Когда французов погнали из России, тогда ходили все смотреть на партии пленных, как прежде на проходившие войска, стягивавшиеся к театру военных действий. Пленных пригоняли во множестве. И что за жалкие, изможденные, оборванные бедняки были эти грозные победители? К чести нашего доброго народа надо сказать, что он принимал их с состраданием, кормил их и прикрывал, чем мог, наготу их. Я уже не говорю о благородных семействах, которые теперь оказывали им помощь во всем, но и простой народ, с яростью ожидавший врага, с сожалением смотрел на побежденных, конечно, когда этот враг уже бежал без оглядки.
Глава III. Отъезд из дому
Приезд княгини Долгоруковой, урожденной княжны Гагариной. — Отъезд из Ершова. — Дорога. — Первые впечатления в Москве. — Отъезд в село Полуектово. — Жизнь в нем. — Шут Иван Савельич. — Мои проделки. — Препровождение времени. — Поездка князя в Рузу. — Прибытие в Петербург. — Назначение князя Долгорукова шталмейстером. — Общество, собиравшееся у Приезд моего брата. — Наши занятия
1813–1814Миновал и 1812 год со своей страшною кометой, на которую все тогда смотрели с каким-то ужасом, со своими бедствиями и своей славой. Наступил 1813 год, один из знаменательных в моей жизни.

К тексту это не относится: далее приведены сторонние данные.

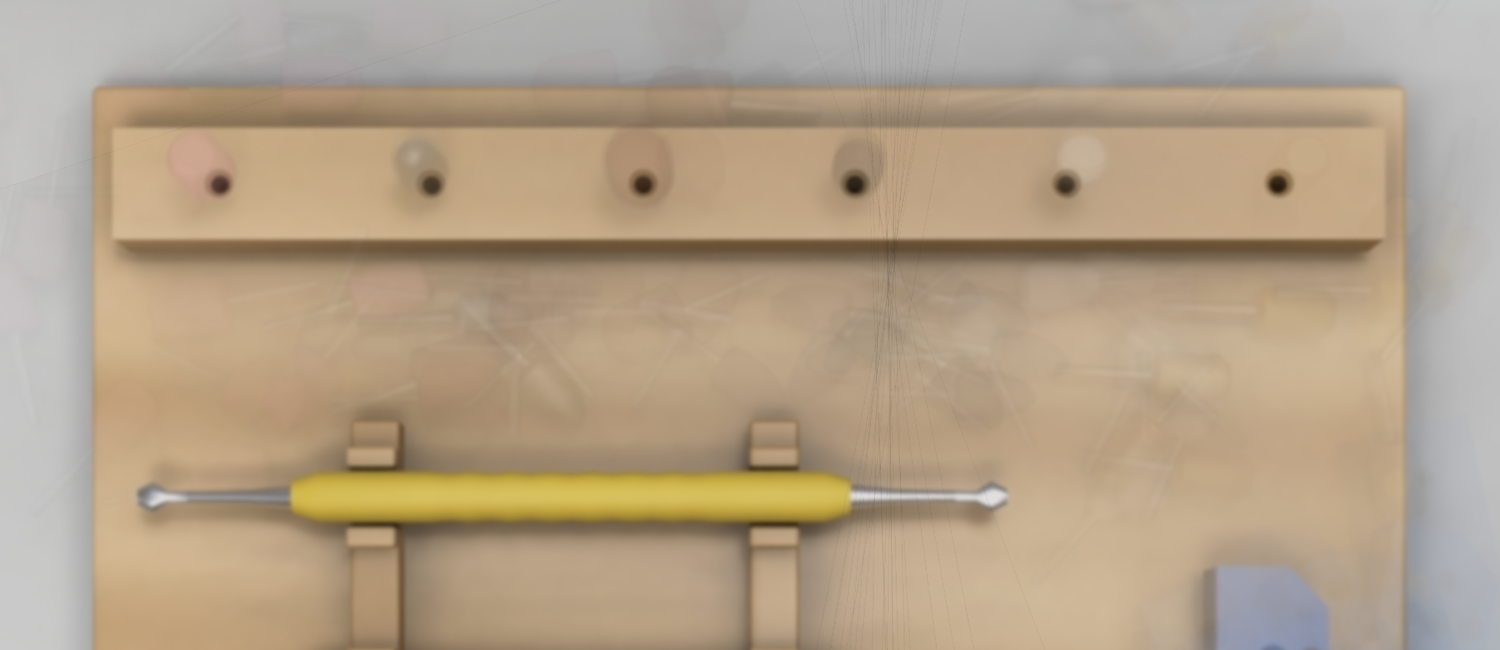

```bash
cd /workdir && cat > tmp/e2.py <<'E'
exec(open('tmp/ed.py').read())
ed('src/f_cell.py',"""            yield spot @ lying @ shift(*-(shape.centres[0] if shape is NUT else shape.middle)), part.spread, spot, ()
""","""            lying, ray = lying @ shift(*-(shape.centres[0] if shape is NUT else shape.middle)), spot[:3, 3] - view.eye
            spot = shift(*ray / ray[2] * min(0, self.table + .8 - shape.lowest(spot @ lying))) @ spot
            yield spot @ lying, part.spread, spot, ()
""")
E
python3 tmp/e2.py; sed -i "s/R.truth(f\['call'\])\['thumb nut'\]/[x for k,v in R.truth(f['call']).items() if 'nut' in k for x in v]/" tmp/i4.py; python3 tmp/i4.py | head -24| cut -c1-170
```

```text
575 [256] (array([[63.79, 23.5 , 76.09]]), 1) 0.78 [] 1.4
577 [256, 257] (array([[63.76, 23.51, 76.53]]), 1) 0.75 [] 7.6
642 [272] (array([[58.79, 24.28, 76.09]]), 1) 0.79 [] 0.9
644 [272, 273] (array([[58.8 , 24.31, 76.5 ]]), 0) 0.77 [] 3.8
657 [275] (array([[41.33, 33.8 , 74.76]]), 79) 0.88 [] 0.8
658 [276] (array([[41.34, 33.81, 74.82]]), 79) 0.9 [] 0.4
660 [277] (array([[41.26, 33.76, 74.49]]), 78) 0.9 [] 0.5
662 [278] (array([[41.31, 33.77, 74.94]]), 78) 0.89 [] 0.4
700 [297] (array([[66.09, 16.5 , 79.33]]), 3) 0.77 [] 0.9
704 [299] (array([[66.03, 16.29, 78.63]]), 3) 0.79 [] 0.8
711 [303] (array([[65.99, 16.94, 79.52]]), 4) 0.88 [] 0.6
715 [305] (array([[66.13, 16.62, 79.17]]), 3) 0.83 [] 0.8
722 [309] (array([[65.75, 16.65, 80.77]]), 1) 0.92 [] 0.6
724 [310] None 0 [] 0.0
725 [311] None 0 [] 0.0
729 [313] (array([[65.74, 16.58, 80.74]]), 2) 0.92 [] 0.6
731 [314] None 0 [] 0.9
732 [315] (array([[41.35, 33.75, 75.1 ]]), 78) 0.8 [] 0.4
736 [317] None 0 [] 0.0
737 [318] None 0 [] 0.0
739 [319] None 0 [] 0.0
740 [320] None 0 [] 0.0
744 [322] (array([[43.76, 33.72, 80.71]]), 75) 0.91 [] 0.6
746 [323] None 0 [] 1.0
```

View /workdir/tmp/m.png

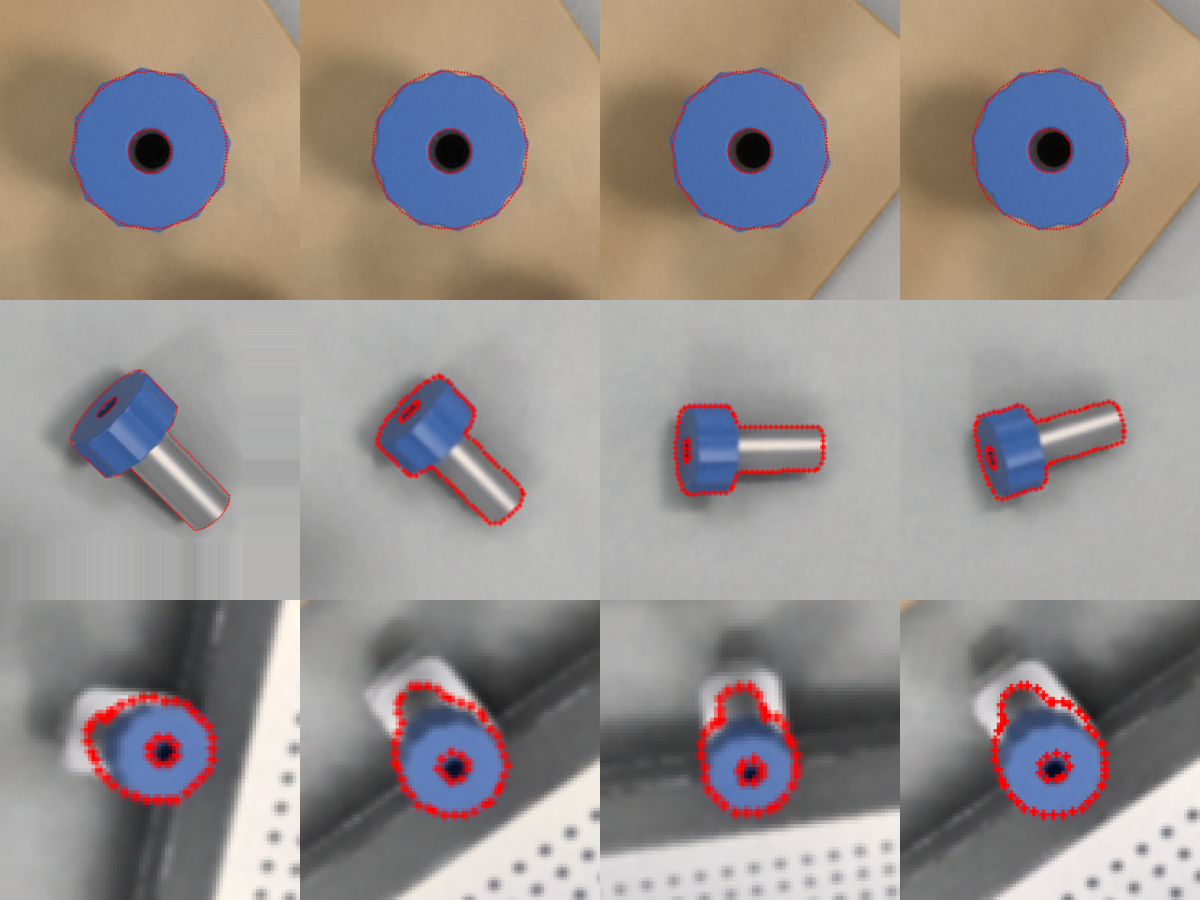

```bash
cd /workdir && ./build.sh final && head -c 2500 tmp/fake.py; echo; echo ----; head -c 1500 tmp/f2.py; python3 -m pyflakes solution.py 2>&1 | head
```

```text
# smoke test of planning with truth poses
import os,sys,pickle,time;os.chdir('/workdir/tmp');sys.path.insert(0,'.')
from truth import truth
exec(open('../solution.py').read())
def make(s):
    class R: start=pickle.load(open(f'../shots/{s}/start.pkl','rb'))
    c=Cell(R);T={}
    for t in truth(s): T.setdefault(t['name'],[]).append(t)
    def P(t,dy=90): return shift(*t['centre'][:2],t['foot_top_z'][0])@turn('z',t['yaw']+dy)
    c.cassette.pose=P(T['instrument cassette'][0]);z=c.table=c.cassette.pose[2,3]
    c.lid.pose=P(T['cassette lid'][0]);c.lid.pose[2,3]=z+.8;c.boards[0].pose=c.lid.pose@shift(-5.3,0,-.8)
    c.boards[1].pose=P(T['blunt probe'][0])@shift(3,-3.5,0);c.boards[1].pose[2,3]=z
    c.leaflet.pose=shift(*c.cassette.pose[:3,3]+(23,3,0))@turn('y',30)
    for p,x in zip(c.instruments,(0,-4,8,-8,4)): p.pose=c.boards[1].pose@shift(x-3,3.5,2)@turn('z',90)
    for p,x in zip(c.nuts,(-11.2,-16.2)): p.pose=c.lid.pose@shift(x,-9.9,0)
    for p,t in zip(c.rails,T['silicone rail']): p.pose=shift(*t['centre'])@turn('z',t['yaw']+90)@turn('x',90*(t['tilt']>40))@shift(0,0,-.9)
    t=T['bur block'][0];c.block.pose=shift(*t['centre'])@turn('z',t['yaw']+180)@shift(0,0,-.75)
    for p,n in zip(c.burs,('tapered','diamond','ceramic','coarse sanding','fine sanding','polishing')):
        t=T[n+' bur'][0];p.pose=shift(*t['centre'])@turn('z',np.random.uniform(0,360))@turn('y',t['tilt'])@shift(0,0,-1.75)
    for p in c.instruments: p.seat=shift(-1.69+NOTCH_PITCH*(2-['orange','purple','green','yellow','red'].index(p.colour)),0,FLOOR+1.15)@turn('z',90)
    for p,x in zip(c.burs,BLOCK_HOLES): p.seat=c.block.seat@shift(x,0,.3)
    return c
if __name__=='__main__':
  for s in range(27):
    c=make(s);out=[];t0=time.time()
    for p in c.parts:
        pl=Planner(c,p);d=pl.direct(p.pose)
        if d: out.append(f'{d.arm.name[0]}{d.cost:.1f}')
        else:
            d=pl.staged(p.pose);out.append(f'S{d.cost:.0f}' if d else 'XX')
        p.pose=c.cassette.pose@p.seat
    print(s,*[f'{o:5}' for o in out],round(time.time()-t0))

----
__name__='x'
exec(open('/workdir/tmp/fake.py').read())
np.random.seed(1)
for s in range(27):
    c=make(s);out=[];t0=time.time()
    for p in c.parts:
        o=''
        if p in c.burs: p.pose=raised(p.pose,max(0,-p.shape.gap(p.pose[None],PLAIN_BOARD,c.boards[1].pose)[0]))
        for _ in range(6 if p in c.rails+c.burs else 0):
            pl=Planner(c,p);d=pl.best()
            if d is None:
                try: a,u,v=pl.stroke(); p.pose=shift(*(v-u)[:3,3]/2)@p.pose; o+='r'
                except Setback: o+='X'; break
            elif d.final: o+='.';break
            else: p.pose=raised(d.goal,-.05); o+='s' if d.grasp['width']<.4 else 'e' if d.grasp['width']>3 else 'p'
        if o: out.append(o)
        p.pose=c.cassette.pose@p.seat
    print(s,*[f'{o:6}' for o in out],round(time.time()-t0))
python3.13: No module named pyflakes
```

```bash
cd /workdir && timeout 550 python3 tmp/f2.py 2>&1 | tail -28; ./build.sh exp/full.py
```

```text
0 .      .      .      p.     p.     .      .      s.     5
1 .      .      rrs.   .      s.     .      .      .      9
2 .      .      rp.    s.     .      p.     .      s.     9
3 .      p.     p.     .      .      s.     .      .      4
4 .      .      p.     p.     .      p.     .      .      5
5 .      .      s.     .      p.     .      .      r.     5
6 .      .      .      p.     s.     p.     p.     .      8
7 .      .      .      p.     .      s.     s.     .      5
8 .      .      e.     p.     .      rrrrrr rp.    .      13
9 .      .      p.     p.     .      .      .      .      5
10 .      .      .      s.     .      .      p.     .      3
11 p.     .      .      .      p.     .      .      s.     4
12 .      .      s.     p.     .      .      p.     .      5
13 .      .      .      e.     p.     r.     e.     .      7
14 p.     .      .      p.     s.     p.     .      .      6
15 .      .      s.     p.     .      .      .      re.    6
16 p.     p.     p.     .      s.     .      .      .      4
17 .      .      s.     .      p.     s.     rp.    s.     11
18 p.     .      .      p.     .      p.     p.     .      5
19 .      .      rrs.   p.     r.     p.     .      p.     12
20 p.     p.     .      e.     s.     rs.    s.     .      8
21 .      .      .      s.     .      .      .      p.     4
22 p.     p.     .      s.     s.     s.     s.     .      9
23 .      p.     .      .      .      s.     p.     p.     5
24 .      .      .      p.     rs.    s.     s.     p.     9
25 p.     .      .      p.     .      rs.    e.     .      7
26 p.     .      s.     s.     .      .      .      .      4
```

Старшая сестра моя в Екатерининском институте была очень дружна с одною знатной и богатой девицей, княжной Варварой Сергеевной Гагариной. При расставании они дали друг другу слово: одна в том, что когда выйдет замуж по своему, конечно, выбору, то приедет сама за подругою, а другая — не разлучаться с нею, если это будет возможно. С этими, так сказать, обетами связана и моя участь. Еще прежде главноуправляющий графа Разумовского, бывшего тогда министром просвещения, получил предписание узнать возраст старшего сына матушки нашей, которого граф располагал поместить в Царскосельский лицей. В 1813 году мне было уже десять лет.
Божественный Промысел судил иначе.
В один из июльских дней, вскоре после нашего обеда (мы обедали в 2 часа), видим едущую по дороге карету; за нею коляску и большую бричку с кухней. Карета поворотила к нам на двор, за нею и все другие экипажи. Об этом приезде сестра уже была уведомлена письмом от княгини Долгоруковой, присланным из ее пензенского имения с нарочным. Из кареты вышла и бросилась в объятия сестры моей молодая женщина чудной красоты, а за нею молодой мужчина около 30 лет, высокий, стройный, чрезвычайно красивый, — это были княгиня и князь Долгоруковы.